O presidente Jair Bolsonaro também tem dado muito trabalho à Justiça e a órgãos internacionais que o acusam de prática de crime contra a humanidade.  De nada adiantou a determinação do juiz federal Renato Borelli,  da 9ª Vara Federal Cível do Distrito Federal, que o obrigava a usar máscara de proteção contra o Covid-19 em todos os espaços públicos, incluindo ruas e estabelecimentos comerciais. A Advocacia-Geral da União (AGU) recorreu e reverteu, permitindo  que o presidente continuasse com o péssimo exemplo.

O presidente do Supremo Tribunal Federal (STF), ministro José Antonio Dias Toffoli chegou a afirmar que atitudes “dúbias” do presidente Jair Bolsonaro “impressionam e assustam” o Brasil e o mundo. E pediu uma “trégua” entre os  Poderes e prioridade no combate ao coronavírus.
No mesmo discurso, Toffoli destacou que os governos têm “o dever de prestar contas” e, na sequência, elogiou iniciativa da imprensa para divulgar os dados de coronavírus após o governo mudar a divulgação dos dados consolidados sobre a pandemia no país.

Há também que considerar as pressões de empresários e do próprio presidente Jair Bolsonaro para a reabertura total do comércio. Até no esporte, onde a  TV Globo tentou de todas as formas a volta antecipada dos campeonatos estaduais, justificando estádios sem público, mas omitindo o risco aos profissionais de apoio aos jogos. Dirigentes do Flamengo chegaram a criticar o MP por ser contra o retorno do futebol. A Justiça  entrou em ação e decidiu pela volta dos Estaduais só em agosto com base científica, mas deixando o futebol carioca fazer a antecipação um mês antes. Tentativas fora do Rio foram bloqueadas em outros Estados pelos próprios governantes e dirigentes de clubes.

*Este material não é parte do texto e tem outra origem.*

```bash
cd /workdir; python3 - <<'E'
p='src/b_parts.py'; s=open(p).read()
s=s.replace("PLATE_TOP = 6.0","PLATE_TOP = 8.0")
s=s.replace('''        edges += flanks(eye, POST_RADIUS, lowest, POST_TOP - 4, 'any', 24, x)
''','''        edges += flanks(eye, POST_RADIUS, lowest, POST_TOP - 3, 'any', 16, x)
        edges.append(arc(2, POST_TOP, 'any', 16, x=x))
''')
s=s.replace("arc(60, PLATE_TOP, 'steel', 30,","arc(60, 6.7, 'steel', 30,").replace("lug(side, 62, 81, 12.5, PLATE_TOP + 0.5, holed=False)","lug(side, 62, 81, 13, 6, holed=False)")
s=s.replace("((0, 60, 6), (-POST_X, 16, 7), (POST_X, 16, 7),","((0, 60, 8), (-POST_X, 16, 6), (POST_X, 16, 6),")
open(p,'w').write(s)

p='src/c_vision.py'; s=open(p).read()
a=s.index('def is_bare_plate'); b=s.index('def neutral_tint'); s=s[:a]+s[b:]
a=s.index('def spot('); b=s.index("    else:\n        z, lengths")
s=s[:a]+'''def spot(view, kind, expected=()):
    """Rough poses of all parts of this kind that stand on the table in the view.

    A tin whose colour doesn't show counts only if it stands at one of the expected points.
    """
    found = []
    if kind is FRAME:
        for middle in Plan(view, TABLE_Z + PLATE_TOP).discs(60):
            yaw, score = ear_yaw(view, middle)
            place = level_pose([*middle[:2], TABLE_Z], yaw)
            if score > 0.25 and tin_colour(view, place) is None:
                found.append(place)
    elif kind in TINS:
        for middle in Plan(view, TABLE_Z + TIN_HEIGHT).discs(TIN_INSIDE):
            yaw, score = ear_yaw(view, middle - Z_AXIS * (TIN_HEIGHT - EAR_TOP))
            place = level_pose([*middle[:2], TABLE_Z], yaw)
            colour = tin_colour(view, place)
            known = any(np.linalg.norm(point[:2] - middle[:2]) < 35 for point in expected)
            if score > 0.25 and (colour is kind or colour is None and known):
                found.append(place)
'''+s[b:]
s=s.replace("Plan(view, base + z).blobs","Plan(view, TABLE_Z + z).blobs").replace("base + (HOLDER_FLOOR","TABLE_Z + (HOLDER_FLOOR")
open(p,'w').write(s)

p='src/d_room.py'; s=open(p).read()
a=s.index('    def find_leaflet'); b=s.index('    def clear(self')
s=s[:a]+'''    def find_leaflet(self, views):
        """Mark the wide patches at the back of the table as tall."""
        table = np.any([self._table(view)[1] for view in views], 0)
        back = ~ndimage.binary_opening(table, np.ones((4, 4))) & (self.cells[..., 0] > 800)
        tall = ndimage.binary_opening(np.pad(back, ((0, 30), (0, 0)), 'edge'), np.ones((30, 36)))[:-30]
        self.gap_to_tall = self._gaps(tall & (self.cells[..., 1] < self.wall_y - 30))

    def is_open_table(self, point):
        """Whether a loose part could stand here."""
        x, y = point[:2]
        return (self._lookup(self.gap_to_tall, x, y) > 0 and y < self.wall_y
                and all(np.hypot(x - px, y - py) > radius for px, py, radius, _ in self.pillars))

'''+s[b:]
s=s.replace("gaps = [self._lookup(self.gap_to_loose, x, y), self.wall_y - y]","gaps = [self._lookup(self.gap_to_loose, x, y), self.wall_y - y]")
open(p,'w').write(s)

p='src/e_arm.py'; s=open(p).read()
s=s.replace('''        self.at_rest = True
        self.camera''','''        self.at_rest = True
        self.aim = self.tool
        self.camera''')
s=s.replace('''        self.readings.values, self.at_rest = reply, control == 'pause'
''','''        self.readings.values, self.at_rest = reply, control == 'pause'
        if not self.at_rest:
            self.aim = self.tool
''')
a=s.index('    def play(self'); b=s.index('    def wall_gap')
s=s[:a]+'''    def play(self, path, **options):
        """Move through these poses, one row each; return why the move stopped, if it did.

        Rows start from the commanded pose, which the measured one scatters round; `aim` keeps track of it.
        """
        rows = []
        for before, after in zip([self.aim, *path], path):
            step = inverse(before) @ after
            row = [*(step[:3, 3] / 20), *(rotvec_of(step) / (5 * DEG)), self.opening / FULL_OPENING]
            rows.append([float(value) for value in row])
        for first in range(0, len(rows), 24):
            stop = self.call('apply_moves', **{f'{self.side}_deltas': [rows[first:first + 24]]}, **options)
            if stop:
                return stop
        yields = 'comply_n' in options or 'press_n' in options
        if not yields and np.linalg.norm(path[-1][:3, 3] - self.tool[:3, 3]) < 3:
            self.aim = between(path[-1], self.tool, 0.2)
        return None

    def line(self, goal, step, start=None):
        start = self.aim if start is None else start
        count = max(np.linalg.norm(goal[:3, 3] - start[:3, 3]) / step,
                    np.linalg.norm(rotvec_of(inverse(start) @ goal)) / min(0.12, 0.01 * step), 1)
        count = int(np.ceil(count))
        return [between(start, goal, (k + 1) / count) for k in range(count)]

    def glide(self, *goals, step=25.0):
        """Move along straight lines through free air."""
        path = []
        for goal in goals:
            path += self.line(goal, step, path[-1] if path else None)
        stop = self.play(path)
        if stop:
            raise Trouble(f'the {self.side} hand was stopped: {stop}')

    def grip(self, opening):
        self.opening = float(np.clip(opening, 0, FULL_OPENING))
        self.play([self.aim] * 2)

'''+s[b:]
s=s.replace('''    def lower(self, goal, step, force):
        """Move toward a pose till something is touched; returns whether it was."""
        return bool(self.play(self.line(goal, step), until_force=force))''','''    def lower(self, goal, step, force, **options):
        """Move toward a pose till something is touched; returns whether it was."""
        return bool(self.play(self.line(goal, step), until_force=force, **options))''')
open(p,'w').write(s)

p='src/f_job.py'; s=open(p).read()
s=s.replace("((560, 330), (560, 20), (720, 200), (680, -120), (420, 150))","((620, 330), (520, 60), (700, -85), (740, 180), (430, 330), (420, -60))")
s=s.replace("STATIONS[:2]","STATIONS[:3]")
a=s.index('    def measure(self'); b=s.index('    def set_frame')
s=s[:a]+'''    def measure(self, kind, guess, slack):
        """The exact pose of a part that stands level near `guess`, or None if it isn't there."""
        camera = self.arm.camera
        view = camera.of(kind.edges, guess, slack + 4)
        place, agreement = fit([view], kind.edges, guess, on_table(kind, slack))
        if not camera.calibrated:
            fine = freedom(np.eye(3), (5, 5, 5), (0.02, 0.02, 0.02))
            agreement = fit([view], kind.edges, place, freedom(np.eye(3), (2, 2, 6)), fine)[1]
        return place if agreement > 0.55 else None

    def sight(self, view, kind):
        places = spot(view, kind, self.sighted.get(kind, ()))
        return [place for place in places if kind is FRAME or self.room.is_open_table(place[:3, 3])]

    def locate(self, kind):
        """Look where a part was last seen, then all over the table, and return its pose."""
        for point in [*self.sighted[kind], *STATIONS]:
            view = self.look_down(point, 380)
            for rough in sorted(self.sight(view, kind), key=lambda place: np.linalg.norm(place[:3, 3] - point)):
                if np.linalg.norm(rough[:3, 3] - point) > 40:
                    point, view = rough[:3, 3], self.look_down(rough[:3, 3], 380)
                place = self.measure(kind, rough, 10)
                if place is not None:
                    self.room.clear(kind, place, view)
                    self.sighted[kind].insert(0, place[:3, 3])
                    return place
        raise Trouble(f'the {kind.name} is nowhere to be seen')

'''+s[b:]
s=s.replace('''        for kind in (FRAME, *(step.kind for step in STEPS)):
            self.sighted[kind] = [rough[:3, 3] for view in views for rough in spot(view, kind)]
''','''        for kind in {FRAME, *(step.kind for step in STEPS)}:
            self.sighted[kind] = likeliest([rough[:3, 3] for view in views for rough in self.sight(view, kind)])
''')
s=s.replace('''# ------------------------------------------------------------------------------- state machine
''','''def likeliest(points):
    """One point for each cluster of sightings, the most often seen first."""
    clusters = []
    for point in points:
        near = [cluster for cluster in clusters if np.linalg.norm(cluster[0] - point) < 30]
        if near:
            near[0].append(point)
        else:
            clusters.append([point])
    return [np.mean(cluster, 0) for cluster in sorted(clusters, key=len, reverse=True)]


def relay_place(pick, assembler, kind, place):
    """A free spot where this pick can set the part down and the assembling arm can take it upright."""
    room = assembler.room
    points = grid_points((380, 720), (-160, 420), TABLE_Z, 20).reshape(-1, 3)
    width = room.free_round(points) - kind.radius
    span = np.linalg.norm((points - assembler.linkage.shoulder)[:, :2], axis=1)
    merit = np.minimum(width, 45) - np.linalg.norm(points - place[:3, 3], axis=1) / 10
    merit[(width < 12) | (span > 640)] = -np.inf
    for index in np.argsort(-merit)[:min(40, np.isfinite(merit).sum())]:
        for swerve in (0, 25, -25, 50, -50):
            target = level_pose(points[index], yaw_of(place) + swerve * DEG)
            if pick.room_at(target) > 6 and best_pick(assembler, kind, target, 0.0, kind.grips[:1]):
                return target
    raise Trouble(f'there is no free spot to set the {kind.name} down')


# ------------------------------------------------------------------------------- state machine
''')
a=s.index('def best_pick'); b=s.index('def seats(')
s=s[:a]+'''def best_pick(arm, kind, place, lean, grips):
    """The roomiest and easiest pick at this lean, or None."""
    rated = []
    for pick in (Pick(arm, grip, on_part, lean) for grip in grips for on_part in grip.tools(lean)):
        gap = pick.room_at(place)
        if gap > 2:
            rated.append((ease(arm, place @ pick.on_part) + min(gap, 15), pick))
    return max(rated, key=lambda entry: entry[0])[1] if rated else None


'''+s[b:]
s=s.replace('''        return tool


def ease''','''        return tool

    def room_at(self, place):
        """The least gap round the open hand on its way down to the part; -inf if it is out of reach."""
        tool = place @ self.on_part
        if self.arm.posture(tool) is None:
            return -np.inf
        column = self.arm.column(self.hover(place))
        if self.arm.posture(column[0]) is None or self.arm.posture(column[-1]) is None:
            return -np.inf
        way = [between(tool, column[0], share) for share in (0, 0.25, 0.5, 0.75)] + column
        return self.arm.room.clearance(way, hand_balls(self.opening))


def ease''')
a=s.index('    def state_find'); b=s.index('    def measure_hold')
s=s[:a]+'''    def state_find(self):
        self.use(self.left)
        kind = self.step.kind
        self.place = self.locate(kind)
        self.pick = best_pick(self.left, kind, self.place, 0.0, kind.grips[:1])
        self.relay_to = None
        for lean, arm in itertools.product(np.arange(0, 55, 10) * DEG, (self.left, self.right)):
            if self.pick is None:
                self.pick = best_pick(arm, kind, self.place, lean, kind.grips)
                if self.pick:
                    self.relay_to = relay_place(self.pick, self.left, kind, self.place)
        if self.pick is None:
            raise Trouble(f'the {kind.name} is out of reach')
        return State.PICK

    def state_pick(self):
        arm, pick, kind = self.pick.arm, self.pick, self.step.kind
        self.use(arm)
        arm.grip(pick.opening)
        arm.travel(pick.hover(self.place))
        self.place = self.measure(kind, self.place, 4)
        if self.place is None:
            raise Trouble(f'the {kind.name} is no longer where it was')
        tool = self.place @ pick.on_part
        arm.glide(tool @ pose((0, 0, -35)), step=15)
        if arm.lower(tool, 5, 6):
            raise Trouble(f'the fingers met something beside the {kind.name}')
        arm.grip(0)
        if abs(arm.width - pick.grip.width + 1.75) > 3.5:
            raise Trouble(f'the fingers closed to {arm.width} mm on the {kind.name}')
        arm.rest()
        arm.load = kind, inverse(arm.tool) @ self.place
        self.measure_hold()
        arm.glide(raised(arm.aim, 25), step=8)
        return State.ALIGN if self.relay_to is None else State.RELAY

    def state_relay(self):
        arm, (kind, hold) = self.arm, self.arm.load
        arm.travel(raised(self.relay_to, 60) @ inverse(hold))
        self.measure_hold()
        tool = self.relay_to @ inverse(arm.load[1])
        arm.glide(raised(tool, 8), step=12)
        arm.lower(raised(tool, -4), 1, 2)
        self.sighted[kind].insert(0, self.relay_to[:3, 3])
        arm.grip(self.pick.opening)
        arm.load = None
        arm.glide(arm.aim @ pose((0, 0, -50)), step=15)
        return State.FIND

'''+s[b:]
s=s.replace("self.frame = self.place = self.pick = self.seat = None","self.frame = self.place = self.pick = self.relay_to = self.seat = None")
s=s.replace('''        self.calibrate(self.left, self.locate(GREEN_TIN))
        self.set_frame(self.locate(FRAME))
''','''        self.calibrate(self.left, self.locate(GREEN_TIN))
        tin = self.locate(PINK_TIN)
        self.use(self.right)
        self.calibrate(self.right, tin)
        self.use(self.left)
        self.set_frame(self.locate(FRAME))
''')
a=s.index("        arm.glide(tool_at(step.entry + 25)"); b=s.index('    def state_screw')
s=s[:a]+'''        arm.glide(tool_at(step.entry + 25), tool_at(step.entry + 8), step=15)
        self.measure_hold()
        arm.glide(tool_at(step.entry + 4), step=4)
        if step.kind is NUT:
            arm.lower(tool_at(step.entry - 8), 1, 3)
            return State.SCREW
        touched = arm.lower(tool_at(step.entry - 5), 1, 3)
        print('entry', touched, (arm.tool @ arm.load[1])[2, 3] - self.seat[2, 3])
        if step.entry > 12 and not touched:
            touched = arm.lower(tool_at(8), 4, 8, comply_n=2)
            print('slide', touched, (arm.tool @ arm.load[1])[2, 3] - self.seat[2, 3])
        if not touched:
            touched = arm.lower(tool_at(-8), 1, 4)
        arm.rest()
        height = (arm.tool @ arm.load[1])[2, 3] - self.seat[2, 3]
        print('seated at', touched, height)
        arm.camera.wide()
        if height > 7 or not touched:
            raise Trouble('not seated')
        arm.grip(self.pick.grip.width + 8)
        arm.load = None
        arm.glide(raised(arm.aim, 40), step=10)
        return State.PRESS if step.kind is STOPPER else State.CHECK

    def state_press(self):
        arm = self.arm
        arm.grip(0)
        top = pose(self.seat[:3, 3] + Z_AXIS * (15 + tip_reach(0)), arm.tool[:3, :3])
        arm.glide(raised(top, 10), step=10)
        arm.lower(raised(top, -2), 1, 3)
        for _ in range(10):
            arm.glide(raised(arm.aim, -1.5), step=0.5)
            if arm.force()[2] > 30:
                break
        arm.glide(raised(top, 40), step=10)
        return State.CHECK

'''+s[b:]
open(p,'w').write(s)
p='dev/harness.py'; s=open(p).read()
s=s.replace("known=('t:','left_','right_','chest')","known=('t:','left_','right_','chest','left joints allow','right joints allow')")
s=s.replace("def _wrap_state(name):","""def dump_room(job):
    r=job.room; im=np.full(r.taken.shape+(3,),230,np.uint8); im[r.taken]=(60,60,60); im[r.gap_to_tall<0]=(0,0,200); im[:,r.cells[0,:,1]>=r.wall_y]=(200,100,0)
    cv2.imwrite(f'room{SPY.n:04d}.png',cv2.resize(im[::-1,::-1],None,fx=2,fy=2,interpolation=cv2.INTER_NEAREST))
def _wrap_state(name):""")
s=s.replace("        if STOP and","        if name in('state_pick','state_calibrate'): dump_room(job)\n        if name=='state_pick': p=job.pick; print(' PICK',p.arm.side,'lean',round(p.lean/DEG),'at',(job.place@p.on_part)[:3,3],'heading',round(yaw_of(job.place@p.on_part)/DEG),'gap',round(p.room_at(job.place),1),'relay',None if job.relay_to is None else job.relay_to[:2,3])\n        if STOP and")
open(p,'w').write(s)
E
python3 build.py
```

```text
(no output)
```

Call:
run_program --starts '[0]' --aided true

Em plena pandemia, o técnico Jorge Jesus é erguido pelo time do Flamengo depois da conquista do Carioca 2020 (crédito: Thiago Ribeiro/AGIF)

Vergonha mundial

De Norte a Sul do país,  em longa pesquisa que fizemos, fica impossível, por falta de espaço, inserir todas as ações  judiciais.  O trabalho tem sido constante. Não para. E mais ainda para os julgamentos de ações que se acumularão durante e após a pandemia. Trabalho árduo da Justiça que tem acontecido  há décadas, antes da pandemia, para obrigar os governantes à garantia mínima nos atendimentos médicos, cirurgias, internações, entre outros, o que, mesmo assim, tem sido difícil. Ou seja, o número de brasileiros mortos por falta de atendimento médico  sempre foi grande, em um verdadeiro extermínio.  O que, vale enfatizar, não acontece com tanta gravidade e descaso à vida humana em  todo o mundo, com exceção de alguns países africanos.

E quando se considera que chegamos ao cúmulo da desonestidade, salvo raríssimas exceções,  de governantes, vereadores, deputados, assessores e empresários criminosos, roubando e superfaturando a compra de medicamentos e equipamentos para reduzir o número de mortes, o que pensar senão numa vergonha mundial. E como penalizá-los duramente. Reformar as leis que não estão resolvendo, seria uma saída, conforme prova, em especial, a quadrilha comandada pelo ex-governador do Estado do Rio, Sérgio Cabral, a rigor, o único cumprindo pena no sistema penitenciário. Quase todos em suas mansões. Prisão perpétua, pelo menos?

E assim tem sido. Enquanto o vírus segue matando, o roubo também não para, apesar das ações da polícia e da Justiça, pelo mesmo  motivo: compra de equipamentos superfaturados e, pior,  muitos que não chegam, além de hospitais de campanha apenas de fachada, e medicamentos 700% mais caros. Ou a   descoberta mais recente de outra compra milionária e superfaturada de soro fisiológico. Desnecessário, o que é mais grave, segundo os médicos, para o tratamento contra o vírus.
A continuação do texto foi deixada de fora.